I think it’s good to review these approaches once in a while. There are many new operators in this field with new business ideas and it can be hard to tell one from another.

When you search for help to get your book published, you’ll run into 4 distinct options for how to proceed. Although they are certainly not all “self-publishing,” each is used by lots of authors.

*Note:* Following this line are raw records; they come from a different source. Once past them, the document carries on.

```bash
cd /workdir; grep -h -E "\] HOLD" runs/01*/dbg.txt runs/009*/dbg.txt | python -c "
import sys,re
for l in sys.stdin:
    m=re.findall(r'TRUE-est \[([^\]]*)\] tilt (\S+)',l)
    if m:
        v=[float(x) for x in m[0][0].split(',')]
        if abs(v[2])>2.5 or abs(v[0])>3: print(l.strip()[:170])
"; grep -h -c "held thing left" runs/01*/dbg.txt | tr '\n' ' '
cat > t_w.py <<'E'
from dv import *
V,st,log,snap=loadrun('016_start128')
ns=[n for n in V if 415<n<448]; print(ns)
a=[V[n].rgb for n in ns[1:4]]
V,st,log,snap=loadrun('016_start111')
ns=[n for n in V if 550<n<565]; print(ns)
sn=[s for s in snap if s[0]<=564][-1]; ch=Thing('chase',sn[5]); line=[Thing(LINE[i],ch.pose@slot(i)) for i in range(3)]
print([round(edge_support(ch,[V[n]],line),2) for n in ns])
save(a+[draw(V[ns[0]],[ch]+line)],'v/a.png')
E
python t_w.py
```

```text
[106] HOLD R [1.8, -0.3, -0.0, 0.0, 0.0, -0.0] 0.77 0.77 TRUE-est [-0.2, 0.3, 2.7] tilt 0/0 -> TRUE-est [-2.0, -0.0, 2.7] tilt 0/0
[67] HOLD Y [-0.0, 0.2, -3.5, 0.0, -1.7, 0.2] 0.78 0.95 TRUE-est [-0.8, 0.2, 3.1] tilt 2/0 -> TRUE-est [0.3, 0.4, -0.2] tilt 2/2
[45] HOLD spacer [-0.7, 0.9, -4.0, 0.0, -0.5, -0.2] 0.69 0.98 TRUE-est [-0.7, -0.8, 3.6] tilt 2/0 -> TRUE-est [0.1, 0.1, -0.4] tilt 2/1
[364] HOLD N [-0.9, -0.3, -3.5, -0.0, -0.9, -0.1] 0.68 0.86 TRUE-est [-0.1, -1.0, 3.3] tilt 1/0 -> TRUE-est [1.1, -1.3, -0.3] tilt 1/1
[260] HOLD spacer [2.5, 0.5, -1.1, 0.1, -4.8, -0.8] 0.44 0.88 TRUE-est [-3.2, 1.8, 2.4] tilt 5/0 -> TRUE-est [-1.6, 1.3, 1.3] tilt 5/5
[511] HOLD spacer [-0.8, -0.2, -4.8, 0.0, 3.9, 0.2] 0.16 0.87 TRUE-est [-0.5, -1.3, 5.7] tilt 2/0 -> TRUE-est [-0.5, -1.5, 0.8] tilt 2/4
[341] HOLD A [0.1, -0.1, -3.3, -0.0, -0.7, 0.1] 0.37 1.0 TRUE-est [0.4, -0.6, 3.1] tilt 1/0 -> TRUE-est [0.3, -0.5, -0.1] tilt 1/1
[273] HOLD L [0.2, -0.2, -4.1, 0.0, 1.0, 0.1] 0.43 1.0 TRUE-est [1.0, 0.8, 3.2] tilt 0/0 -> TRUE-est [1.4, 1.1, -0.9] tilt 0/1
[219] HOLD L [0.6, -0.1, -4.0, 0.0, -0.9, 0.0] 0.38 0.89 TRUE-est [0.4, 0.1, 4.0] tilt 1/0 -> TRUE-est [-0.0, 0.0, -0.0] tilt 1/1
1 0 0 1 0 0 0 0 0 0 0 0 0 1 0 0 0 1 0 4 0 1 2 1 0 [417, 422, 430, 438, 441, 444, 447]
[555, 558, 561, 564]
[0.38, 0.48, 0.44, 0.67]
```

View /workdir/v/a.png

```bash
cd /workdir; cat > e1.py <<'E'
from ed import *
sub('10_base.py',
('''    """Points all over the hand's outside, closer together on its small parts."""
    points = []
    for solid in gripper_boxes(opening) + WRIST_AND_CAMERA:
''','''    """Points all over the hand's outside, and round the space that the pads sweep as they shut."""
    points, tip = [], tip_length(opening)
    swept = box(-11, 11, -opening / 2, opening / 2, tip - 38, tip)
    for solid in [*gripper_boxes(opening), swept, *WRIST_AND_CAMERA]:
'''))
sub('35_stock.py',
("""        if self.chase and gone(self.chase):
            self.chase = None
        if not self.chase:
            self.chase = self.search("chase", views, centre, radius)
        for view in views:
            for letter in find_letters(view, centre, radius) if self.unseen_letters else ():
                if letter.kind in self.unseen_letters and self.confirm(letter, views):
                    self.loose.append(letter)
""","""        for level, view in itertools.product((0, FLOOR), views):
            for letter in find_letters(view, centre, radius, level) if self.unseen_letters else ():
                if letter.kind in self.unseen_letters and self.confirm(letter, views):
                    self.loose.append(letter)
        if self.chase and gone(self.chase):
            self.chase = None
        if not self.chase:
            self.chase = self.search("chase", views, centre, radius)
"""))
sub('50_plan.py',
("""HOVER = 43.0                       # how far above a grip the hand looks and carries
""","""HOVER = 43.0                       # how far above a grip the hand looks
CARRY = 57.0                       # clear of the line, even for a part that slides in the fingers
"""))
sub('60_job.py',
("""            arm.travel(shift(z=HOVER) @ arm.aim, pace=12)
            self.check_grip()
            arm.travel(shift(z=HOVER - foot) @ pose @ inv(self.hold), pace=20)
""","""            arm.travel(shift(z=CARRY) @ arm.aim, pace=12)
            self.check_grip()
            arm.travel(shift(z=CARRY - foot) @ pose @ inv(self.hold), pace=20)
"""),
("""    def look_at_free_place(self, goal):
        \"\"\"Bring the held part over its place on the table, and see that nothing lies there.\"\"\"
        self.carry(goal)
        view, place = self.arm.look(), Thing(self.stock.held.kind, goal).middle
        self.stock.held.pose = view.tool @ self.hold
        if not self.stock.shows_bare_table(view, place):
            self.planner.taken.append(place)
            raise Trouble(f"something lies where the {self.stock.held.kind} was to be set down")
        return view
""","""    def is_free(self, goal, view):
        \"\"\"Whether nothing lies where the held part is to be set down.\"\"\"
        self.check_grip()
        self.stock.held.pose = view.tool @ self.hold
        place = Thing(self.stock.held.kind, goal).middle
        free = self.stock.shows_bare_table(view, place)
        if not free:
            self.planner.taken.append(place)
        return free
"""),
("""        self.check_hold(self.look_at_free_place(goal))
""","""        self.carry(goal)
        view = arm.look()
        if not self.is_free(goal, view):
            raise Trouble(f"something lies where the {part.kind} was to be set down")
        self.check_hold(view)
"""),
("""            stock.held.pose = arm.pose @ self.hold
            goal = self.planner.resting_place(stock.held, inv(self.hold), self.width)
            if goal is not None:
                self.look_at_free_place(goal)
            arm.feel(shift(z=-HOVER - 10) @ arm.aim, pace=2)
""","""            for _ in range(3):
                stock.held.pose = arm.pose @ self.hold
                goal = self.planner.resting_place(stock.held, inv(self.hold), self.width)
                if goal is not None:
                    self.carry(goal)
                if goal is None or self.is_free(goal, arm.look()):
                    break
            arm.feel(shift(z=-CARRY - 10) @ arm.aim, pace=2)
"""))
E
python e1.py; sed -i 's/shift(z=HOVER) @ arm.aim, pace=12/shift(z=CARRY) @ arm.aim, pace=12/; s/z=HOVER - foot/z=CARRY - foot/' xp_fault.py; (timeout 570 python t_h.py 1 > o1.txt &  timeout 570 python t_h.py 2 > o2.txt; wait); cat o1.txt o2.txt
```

Here they are with my “show notes” of important points to make during the presentation.

DIY self-publishing

Where the author sets out to publish her own books, and to do all the work on her own. Many authors with limited budgets walk this path, with more or less success. It can be time consuming and frustrating, but along the way you’ll probably learn a lot. Some key points:

  • You get total control, but you have to do everything yourself. This is only good for “hobbyists,” or if you really have no budget at all.
  • You will have to accept that your book will be unedited (or self-edited) and designed as an amateur product.
  • DIY works best for books that are direct to digital since print is much more challenging to produce.
  • You may miss efficiencies or economies that professionals know how to use in either editing or design and production.

Pro-team publishing

I coined this term a few years ago to give a name to the practice of self-publishing authors hiring book publishing professionals to complete many of the tasks handled by the staff of a publishing company. While these authors may take on some of the publishing chores themselves, they have a budget that will allow for professional help and the ability to negotiate with and hire freelancers:

  • You’ll contract with professionals for editing, design and marketing.
  • It’s collaborative—you need to control costs closely to stay in budget.
  • This is a more expensive option, but necessary if you think you have a book that will sell in bookstores nationally.
  • The only way to get a professional-level book because professionals will produce it.
  • Your team might include developmental and copyeditors, book and cover designers, illustrators, proofreaders, indexers, publicity, social media, and marketing folk.

Subsidy publishing

This is where you turn your manuscript—and a large sum of money—over to a “pay to play” publisher and they do everything. What most authors new to the self-publishing scene don’t realize is that these companies are in business to sell books and services to authors. Period. It’s not self-publishing, since the subsidy company will be the publisher.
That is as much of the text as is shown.